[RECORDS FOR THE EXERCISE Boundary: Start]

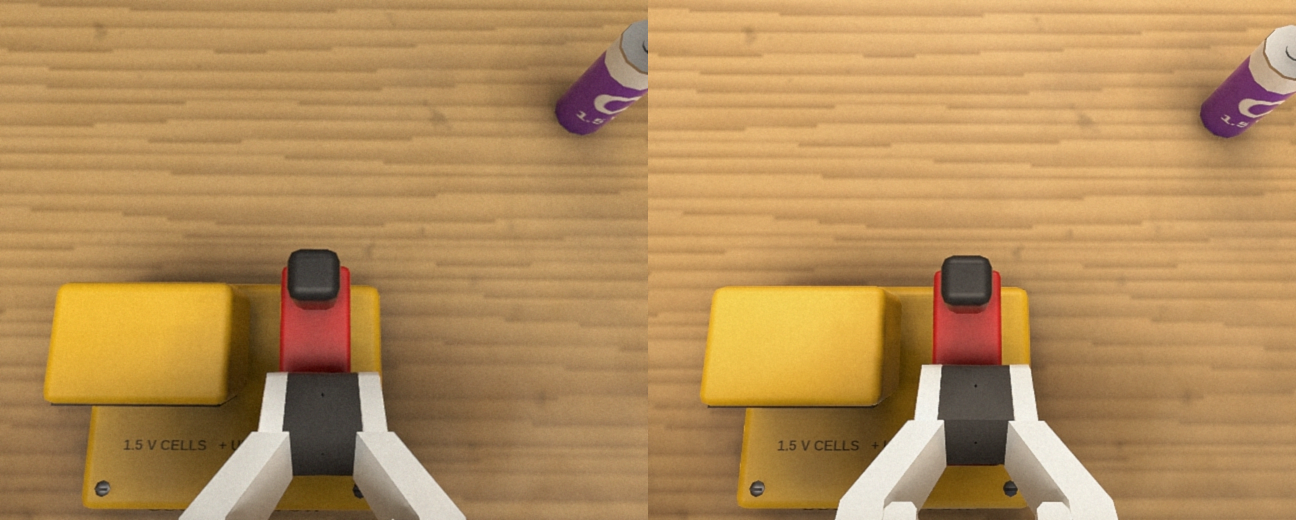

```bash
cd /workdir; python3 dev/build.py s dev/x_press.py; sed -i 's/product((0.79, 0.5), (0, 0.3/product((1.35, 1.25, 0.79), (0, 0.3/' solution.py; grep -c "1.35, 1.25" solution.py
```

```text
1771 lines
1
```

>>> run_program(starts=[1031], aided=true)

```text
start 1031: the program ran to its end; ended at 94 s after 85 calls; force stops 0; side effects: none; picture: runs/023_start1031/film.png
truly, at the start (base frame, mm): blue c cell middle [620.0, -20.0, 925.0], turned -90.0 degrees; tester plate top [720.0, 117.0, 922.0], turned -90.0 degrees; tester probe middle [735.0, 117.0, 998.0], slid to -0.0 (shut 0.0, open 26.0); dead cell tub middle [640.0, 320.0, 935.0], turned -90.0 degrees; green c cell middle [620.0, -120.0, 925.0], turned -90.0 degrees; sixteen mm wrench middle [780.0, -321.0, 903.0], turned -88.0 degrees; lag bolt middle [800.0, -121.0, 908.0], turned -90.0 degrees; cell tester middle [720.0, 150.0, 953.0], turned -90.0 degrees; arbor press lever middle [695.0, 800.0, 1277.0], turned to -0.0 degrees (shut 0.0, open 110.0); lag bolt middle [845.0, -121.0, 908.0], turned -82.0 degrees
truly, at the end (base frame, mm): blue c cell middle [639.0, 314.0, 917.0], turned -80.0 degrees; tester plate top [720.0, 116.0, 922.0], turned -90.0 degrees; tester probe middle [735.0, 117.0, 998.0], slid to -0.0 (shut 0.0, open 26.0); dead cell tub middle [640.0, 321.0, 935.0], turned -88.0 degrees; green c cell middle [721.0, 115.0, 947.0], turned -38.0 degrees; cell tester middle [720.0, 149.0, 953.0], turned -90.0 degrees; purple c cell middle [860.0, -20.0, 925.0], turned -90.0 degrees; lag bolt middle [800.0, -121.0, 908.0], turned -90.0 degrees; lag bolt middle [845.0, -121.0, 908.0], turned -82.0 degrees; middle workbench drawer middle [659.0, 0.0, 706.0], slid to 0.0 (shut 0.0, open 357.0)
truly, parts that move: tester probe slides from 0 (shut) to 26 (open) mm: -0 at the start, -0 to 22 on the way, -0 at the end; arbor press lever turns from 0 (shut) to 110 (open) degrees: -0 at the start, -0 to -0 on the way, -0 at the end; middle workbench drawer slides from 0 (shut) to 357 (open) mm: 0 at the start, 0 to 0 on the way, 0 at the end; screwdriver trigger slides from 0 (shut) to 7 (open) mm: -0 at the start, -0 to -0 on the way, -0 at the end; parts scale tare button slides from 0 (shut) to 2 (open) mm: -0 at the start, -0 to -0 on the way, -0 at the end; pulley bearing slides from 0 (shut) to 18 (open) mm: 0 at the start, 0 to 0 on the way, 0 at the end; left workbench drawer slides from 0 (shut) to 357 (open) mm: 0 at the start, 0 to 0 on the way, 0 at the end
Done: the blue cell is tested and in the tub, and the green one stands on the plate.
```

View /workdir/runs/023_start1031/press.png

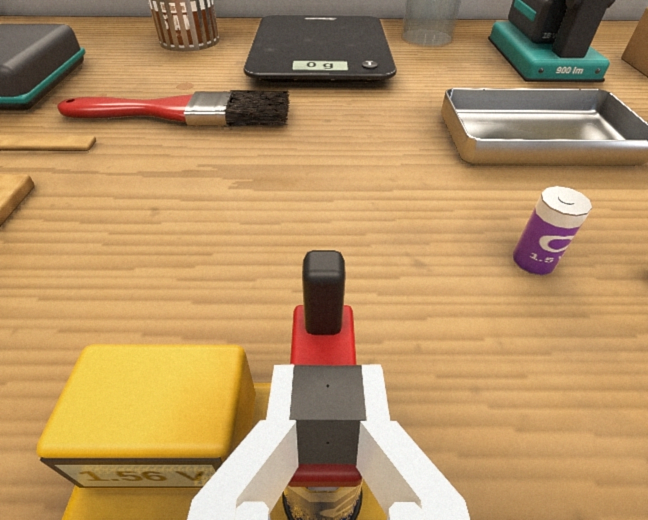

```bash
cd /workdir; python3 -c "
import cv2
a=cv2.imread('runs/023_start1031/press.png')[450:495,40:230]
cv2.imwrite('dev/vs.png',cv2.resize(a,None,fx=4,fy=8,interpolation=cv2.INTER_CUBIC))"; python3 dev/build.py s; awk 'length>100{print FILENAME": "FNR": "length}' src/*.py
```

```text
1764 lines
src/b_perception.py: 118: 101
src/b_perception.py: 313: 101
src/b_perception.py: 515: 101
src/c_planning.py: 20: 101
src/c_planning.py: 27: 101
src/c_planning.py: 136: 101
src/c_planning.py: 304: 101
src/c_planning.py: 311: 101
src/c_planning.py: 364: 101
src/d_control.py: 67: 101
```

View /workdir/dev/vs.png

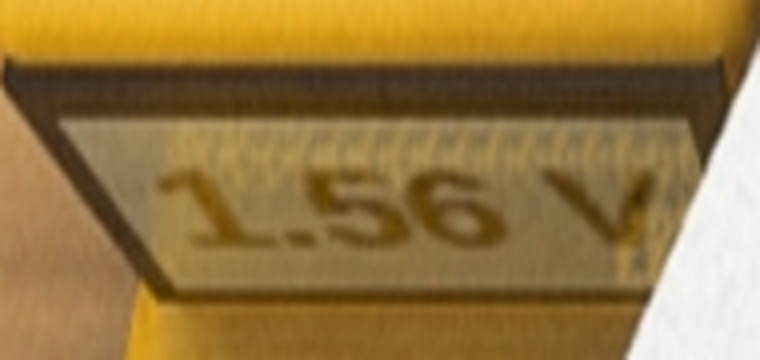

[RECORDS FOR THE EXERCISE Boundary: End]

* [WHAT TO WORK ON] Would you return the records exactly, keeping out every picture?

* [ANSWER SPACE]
```bash
cd /workdir; python3 dev/build.py s dev/x_press.py; sed -i 's/product((0.79, 0.5), (0, 0.3/product((1.35, 1.25, 0.79), (0, 0.3/' solution.py; grep -c "1.35, 1.25" solution.py
```

```text
1771 lines
1
```

>>> run_program(starts=[1031], aided=true)

```text
start 1031: the program ran to its end; ended at 94 s after 85 calls; force stops 0; side effects: none; picture: runs/023_start1031/film.png
truly, at the start (base frame, mm): blue c cell middle [620.0, -20.0, 925.0], turned -90.0 degrees; tester plate top [720.0, 117.0, 922.0], turned -90.0 degrees; tester probe middle [735.0, 117.0, 998.0], slid to -0.0 (shut 0.0, open 26.0); dead cell tub middle [640.0, 320.0, 935.0], turned -90.0 degrees; green c cell middle [620.0, -120.0, 925.0], turned -90.0 degrees; sixteen mm wrench middle [780.0, -321.0, 903.0], turned -88.0 degrees; lag bolt middle [800.0, -121.0, 908.0], turned -90.0 degrees; cell tester middle [720.0, 150.0, 953.0], turned -90.0 degrees; arbor press lever middle [695.0, 800.0, 1277.0], turned to -0.0 degrees (shut 0.0, open 110.0); lag bolt middle [845.0, -121.0, 908.0], turned -82.0 degrees
truly, at the end (base frame, mm): blue c cell middle [639.0, 314.0, 917.0], turned -80.0 degrees; tester plate top [720.0, 116.0, 922.0], turned -90.0 degrees; tester probe middle [735.0, 117.0, 998.0], slid to -0.0 (shut 0.0, open 26.0); dead cell tub middle [640.0, 321.0, 935.0], turned -88.0 degrees; green c cell middle [721.0, 115.0, 947.0], turned -38.0 degrees; cell tester middle [720.0, 149.0, 953.0], turned -90.0 degrees; purple c cell middle [860.0, -20.0, 925.0], turned -90.0 degrees; lag bolt middle [800.0, -121.0, 908.0], turned -90.0 degrees; lag bolt middle [845.0, -121.0, 908.0], turned -82.0 degrees; middle workbench drawer middle [659.0, 0.0, 706.0], slid to 0.0 (shut 0.0, open 357.0)
truly, parts that move: tester probe slides from 0 (shut) to 26 (open) mm: -0 at the start, -0 to 22 on the way, -0 at the end; arbor press lever turns from 0 (shut) to 110 (open) degrees: -0 at the start, -0 to -0 on the way, -0 at the end; middle workbench drawer slides from 0 (shut) to 357 (open) mm: 0 at the start, 0 to 0 on the way, 0 at the end; screwdriver trigger slides from 0 (shut) to 7 (open) mm: -0 at the start, -0 to -0 on the way, -0 at the end; parts scale tare button slides from 0 (shut) to 2 (open) mm: -0 at the start, -0 to -0 on the way, -0 at the end; pulley bearing slides from 0 (shut) to 18 (open) mm: 0 at the start, 0 to 0 on the way, 0 at the end; left workbench drawer slides from 0 (shut) to 357 (open) mm: 0 at the start, 0 to 0 on the way, 0 at the end
Done: the blue cell is tested and in the tub, and the green one stands on the plate.
```

View /workdir/runs/023_start1031/press.png


```bash
cd /workdir; python3 -c "
import cv2
a=cv2.imread('runs/023_start1031/press.png')[450:495,40:230]
cv2.imwrite('dev/vs.png',cv2.resize(a,None,fx=4,fy=8,interpolation=cv2.INTER_CUBIC))"; python3 dev/build.py s; awk 'length>100{print FILENAME": "FNR": "length}' src/*.py
```

```text
1764 lines
src/b_perception.py: 118: 101
src/b_perception.py: 313: 101
src/b_perception.py: 515: 101
src/c_planning.py: 20: 101
src/c_planning.py: 27: 101
src/c_planning.py: 136: 101
src/c_planning.py: 304: 101
src/c_planning.py: 311: 101
src/c_planning.py: 364: 101
src/d_control.py: 67: 101
```

View /workdir/dev/vs.png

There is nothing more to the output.